Artificial Diamonds

Your wife would love receiving a diamond for her next birthday, but you are not sure if your wallet shares the same opinion? Maybe your problems are close to an end, as an article over the InnoBlog discusses.

The article, titled “Disruptive Diamonds,” illustrates how some companies are investing into a synthetic diamond manufacturing technology. Quoting the author:

Several companies, including Florida-based Gemesis and Massachusetts-based Apollo Diamonds are betting that it will be. Over the past few years they’ve improved synthetic diamond technology to the point where they can now produce gem-quality colored and even colorless diamonds. And they can do it for substantially less than it would cost to process the approximately 250 tons of ore required to find a single, one-carat, natural diamond.

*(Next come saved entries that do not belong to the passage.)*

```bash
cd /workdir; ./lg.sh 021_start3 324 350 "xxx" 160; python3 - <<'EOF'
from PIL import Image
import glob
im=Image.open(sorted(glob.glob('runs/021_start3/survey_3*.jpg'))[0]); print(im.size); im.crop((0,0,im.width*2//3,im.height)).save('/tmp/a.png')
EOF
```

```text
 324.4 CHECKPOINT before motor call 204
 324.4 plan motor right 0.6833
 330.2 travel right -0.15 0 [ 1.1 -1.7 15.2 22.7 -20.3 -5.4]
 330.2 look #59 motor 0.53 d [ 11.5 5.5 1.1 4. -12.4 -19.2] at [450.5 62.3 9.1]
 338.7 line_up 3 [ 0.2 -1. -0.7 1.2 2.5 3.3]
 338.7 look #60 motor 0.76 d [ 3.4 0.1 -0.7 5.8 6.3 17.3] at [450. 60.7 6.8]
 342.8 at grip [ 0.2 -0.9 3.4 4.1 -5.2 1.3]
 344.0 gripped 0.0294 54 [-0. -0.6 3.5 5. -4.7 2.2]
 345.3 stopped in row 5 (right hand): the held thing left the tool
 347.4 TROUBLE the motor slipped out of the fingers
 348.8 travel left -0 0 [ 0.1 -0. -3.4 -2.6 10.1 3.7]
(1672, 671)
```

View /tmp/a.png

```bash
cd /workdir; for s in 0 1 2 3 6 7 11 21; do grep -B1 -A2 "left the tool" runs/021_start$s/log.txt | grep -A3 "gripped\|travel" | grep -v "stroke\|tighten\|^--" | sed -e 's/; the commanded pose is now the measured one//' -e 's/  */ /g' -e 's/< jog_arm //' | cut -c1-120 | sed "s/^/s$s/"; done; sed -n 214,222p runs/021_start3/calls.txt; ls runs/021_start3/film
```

What remains to be seen is whether these synthetic, or “cultured” diamonds, as producers at Apollo and Gemesis prefer to call them, are good-enough for consumers. Diamond simulants such as cubic zirconia and Moissanite still beat synthetic diamonds along the dimension most important to low-end customers: price. Will mid-tier consumers be willing to accept the trade-offs these higher quality synthetics offer relative to the real thing, gaining performance along the dimension of price for some loss of authenticity? Or perhaps synthetics have an edge along another dimension: as environmentally friendly and conflict-free?

Do you think synthetic diamonds could disrupt the market?